Geopolitical instability remains the primary engine behind the flight into hard assets. The Strait of Hormuz is effectively blocked, and the International Energy Agency has warned that the risk of a full-blown global energy crisis is growing. Iran’s latest nuclear overtures were publicly dismissed as “totally unacceptable” by President Trump, while Iranian media report that Tehran is asserting sovereignty over the waterway. With oil prices already elevated and production costs rising worldwide, investors are rotating capital into inflation hedges, bracing for a possible stagflationary environment. Silver, which climbed as high as $85.89 on Monday, has consolidated around the mid-$85 level, with buyers stepping in on any dip toward $83 in recent sessions.
Underpinning the price action is a structural supply deficit that shows no signs of abating.

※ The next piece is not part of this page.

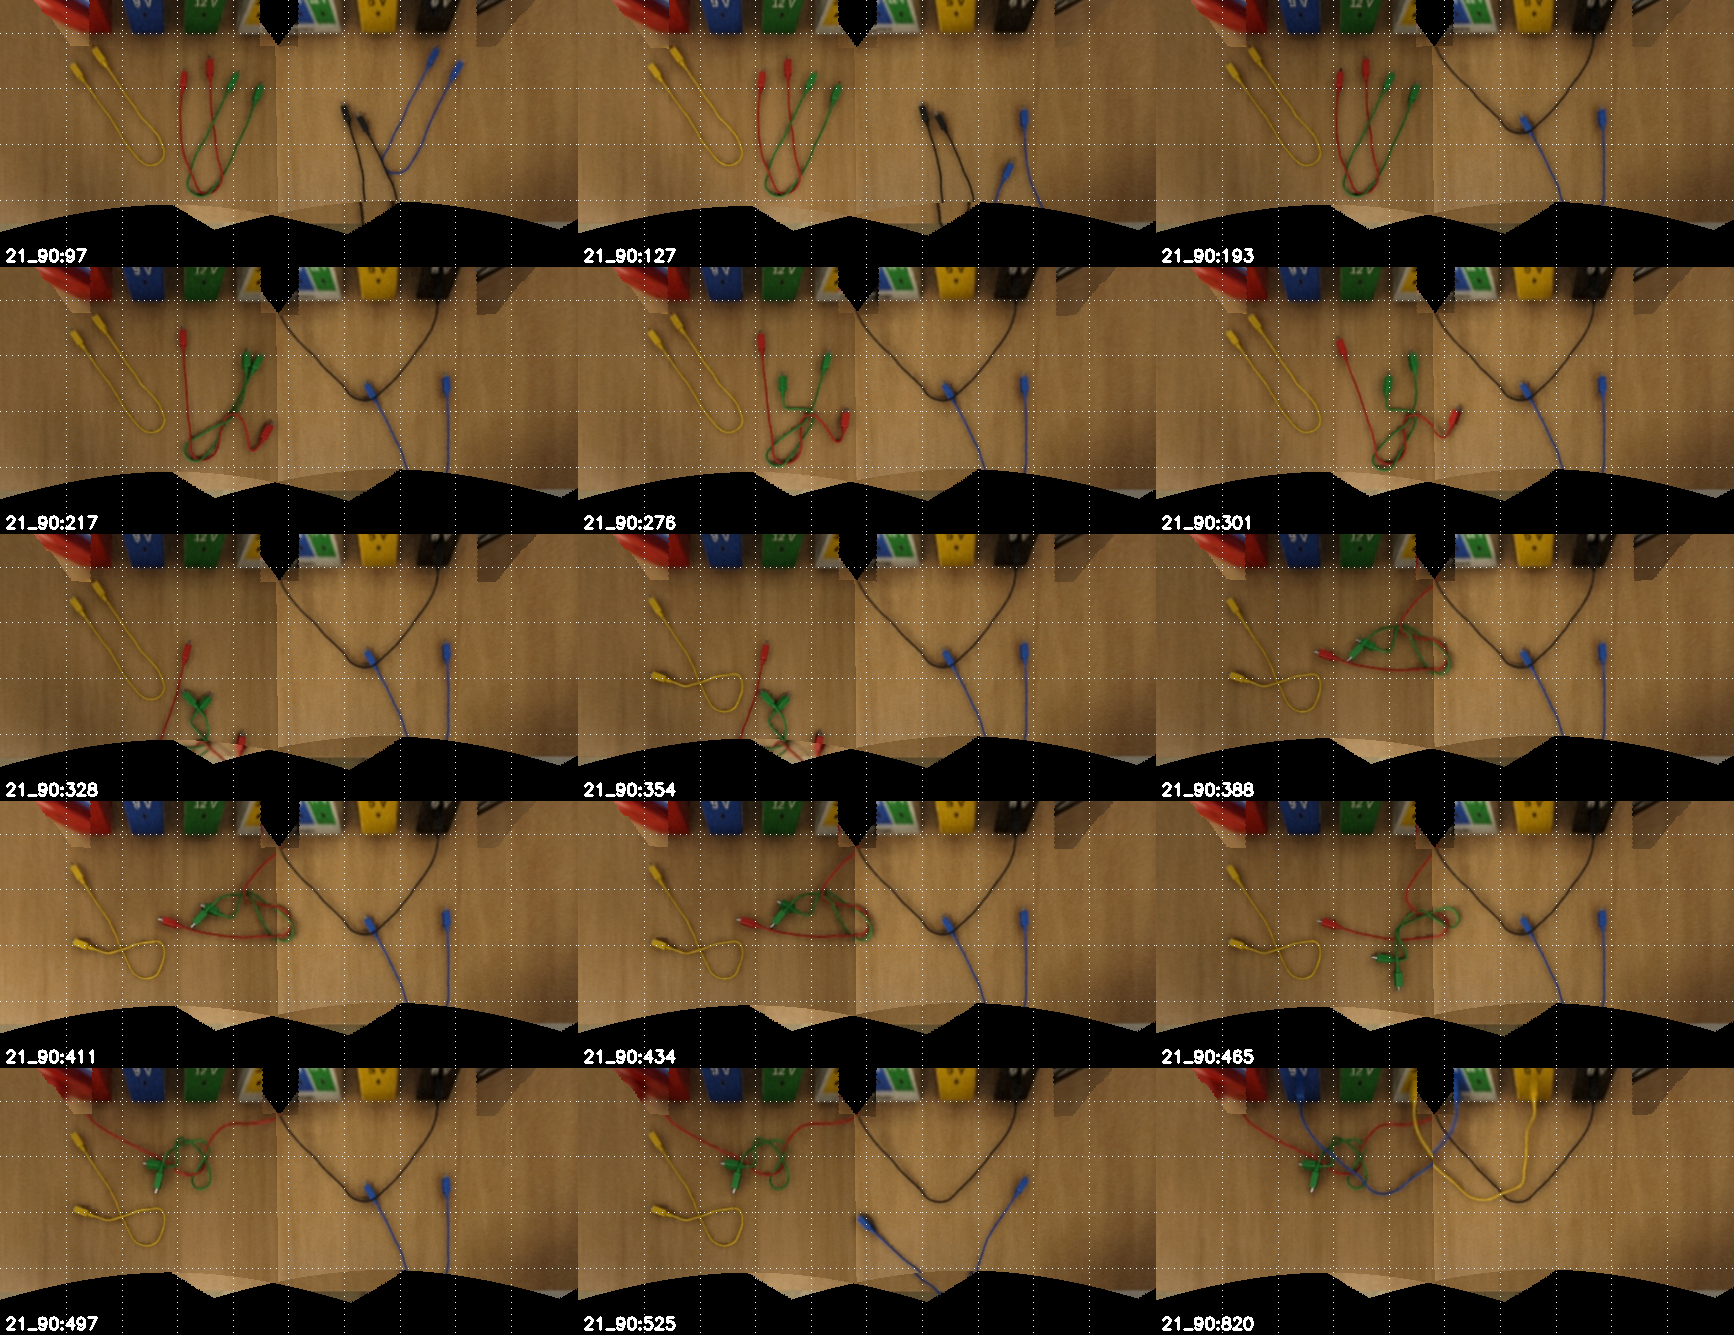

The Silver Institute projects a shortfall of roughly 46 million ounces this year—the sixth consecutive year in which demand exceeds mine output. Industrial consumption accounts for about 55% of global demand, led by the booming photovoltaic sector, and while some near-term easing is possible, the overall picture remains tight. Premiums over the global spot price in Southeast Asian markets offer additional evidence of physical buying pressure. J.P. Morgan forecasts an average silver price of $81 per ounce for the year, with quarterly targets ranging from $75 to $85, while the all-time high of $121.64, set in January 2026, underscores the metal’s long-term upside potential.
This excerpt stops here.